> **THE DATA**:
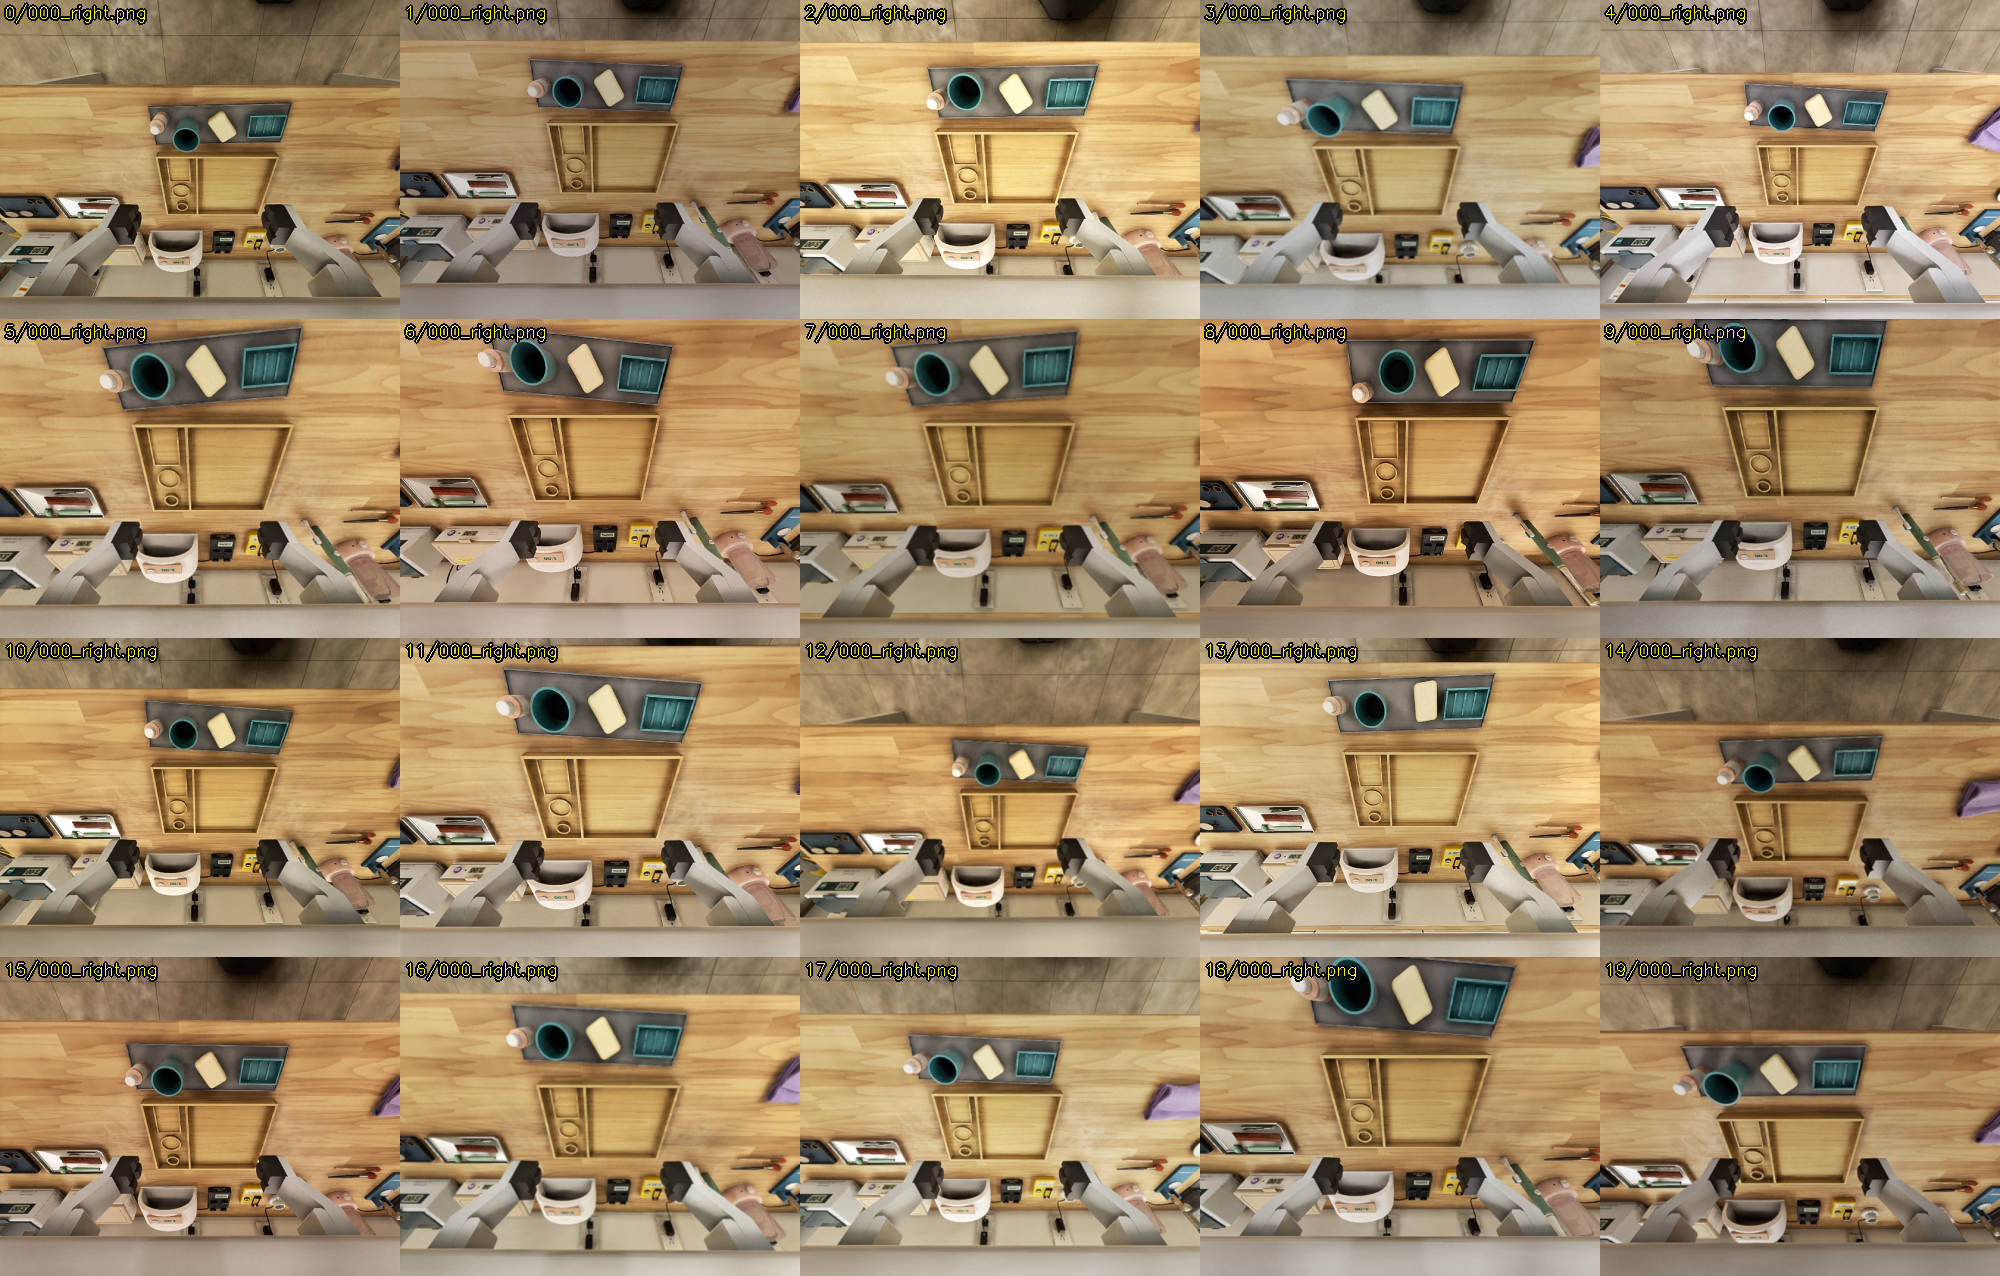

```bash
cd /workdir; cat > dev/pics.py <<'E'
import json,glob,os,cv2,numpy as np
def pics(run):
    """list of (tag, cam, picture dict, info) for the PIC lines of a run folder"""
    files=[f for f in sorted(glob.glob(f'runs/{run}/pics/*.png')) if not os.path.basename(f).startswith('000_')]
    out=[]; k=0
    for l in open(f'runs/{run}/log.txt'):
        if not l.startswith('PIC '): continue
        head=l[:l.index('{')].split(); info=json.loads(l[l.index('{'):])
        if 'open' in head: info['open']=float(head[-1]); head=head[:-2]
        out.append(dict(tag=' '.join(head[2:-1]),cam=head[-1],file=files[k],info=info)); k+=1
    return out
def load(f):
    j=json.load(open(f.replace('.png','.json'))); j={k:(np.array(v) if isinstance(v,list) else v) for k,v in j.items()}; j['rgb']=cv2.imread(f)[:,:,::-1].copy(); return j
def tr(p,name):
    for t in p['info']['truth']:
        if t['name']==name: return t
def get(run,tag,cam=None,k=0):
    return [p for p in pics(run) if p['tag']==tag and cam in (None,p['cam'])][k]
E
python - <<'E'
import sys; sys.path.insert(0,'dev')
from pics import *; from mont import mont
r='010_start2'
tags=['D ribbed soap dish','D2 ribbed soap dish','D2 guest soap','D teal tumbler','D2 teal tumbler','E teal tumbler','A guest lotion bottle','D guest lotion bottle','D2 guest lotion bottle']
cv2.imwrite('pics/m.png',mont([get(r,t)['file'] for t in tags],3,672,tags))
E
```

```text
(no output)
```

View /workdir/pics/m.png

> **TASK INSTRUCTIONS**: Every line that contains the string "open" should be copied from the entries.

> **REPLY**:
    for l in open(f'runs/{run}/log.txt'):
        if 'open' in head: info['open']=float(head[-1]); head=head[:-2]
    j=json.load(open(f.replace('.png','.json'))); j={k:(np.array(v) if isinstance(v,list) else v) for k,v in j.items()}; j['rgb']=cv2.imread(f)[:,:,::-1].copy(); return j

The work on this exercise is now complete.